轻手轻脚拉开椅子,伊登在他身边坐下,仔细看了会儿他的脸,缓缓吐出了一口气。
“不管怎样,你没事真是太好了。”
放松下来是一个非常快速的过程,毕竟他完好无缺的同伴就在身边。吃了两瓣橙子,四顾一圈,伊登终于想起来。
“医生呢?他不在这儿吗?”
当晚伊登就见到了仿佛遭了场大病的医生。来自潘多拉号的新客人被德洛斯特安排到了船医室。
通过观察和异域人说过的话,伊登隐隐意识到海蛇号上并不像表面这般平静。出于直觉,他不再出门,每天待在舱室照顾着老人,尽可能地不给同伴添麻烦,尽管他也不懂什么样的举动才叫做“添麻烦”。
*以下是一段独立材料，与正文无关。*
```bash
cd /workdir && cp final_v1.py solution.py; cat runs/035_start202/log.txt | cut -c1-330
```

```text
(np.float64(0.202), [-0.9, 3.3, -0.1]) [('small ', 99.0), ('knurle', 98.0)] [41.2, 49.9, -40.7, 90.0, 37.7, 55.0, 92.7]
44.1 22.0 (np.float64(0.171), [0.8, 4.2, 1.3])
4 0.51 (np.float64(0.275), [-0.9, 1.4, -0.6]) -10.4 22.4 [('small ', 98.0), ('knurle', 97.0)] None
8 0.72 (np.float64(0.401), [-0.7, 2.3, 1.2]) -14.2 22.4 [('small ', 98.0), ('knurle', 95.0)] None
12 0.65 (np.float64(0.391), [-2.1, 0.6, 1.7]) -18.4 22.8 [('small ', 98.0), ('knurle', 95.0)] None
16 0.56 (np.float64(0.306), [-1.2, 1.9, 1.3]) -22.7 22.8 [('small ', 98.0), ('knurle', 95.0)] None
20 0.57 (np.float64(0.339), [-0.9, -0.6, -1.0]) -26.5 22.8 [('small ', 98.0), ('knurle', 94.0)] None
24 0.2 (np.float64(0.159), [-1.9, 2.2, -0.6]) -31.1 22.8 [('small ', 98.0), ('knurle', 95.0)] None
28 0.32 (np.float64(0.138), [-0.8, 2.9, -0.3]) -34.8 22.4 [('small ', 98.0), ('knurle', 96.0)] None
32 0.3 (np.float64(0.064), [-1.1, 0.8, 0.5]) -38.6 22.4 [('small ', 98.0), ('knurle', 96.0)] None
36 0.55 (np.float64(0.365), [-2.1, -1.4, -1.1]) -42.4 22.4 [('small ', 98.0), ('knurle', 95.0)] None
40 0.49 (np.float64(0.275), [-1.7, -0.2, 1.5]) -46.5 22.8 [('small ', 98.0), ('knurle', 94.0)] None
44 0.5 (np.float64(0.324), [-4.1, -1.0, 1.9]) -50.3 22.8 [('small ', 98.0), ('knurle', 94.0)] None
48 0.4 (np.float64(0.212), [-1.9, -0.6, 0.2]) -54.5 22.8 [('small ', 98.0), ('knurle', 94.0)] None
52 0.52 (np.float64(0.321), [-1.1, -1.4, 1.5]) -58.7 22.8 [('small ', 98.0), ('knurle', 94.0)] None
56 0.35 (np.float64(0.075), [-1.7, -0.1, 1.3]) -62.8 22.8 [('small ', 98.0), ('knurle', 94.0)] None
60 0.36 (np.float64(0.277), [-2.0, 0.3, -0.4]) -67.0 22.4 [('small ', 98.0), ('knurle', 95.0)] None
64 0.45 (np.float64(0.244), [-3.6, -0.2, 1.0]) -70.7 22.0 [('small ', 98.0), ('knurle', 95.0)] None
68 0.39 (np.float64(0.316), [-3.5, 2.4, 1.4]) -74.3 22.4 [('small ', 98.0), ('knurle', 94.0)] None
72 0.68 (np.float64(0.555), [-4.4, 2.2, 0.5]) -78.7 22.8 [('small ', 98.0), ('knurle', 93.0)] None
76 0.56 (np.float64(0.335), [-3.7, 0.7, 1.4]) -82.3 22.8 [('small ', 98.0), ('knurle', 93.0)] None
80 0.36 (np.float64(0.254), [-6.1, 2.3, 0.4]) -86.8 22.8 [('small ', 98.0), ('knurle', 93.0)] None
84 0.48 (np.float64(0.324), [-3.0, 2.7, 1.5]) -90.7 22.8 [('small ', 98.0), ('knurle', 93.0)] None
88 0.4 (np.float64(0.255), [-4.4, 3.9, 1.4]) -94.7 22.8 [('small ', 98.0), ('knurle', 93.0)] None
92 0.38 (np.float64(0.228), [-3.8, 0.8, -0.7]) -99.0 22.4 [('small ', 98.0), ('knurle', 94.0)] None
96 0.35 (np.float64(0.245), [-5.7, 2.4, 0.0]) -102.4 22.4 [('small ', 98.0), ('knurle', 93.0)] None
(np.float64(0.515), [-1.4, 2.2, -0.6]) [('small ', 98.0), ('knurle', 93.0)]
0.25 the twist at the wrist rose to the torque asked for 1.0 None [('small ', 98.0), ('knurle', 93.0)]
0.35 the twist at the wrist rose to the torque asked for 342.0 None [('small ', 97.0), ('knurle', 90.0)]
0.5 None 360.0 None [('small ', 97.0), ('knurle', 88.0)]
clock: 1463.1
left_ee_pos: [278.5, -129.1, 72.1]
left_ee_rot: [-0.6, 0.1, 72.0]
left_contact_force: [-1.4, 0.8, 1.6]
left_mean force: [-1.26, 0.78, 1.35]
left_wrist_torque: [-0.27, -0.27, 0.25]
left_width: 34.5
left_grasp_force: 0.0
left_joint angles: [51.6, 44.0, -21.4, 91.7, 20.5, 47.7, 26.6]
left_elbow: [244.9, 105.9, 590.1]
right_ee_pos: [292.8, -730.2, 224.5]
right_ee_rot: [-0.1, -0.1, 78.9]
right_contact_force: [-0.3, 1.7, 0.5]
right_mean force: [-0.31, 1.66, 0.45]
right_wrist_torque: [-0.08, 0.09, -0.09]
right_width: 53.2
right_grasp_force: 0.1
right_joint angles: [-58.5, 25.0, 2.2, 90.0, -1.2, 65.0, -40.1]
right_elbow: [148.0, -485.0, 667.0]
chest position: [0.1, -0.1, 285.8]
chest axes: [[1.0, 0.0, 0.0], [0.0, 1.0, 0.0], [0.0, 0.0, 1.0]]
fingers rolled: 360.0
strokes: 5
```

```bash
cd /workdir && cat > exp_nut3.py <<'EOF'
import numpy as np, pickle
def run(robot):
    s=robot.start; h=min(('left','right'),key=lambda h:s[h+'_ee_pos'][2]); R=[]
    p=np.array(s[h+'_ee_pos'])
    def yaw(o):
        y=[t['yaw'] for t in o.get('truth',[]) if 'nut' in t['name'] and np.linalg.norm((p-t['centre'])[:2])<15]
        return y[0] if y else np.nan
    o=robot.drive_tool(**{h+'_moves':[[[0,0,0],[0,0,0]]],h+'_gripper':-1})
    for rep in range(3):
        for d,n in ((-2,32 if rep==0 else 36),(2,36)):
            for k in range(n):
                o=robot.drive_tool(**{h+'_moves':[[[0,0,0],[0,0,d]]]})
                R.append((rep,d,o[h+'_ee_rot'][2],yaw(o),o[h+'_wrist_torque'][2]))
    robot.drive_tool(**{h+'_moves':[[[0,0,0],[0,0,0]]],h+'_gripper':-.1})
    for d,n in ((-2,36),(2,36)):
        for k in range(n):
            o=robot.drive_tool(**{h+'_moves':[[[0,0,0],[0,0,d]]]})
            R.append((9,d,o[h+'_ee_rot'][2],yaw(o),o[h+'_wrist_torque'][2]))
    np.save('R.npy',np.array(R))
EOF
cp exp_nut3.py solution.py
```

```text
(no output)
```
很快地,海蛇号的掌舵者也无暇分心于他的客人们了,因为北海已至,每一次盯梢与转舵都得谨慎万分。
航行从白天驶入黄昏,紧接而来的,比传闻中的海盗旗更先出现的是一大片阴云。
初时所有人都没发现,等瞭望塔的水手抬头看见,厚重到仿佛要坠落的云层已经与暗海连成一片,峡湾的影子埋藏云间,静默注视所有渺小来船。
入了夜的天空不见半点星光,气压沉沉,寒风入骨。艾格在前往舷边的路上琢磨此时的天气。
不由回想昨日傍晚见到的人鱼。
最后一面时,海上那张面孔上是平静而无害的。尽管由南至北,随着航行时间的变长与目的地的渐近,人鱼很少再有放晴时候,但一路上轮船也都是顺风,更没遭遇过风雨之类的极端气候。明明才第二天,这说变就变的坏天气,有什么惹到他了吗?
脑子里还停留着鱼尾在船边巡游的样子,以至于艾格踩过一大片潮湿,看到地上的一条巨大的黑色鱼尾时,不由怔了怔。
那鱼尾横在一间仓库门外,储物箱七零八落,就像被人在仓促间撞翻。长尾正在往门内缩去,黑鳞的颤抖中夹杂着一下抽搐,剧烈而失控的,如兽类在遭受凶猛的疼痛。
此时周遭无人,寂静里,门内的呼吸声万分清晰,混着几簇沉闷的喉音。
艾格想到了萨克兰德在闻见血味时的发出声音。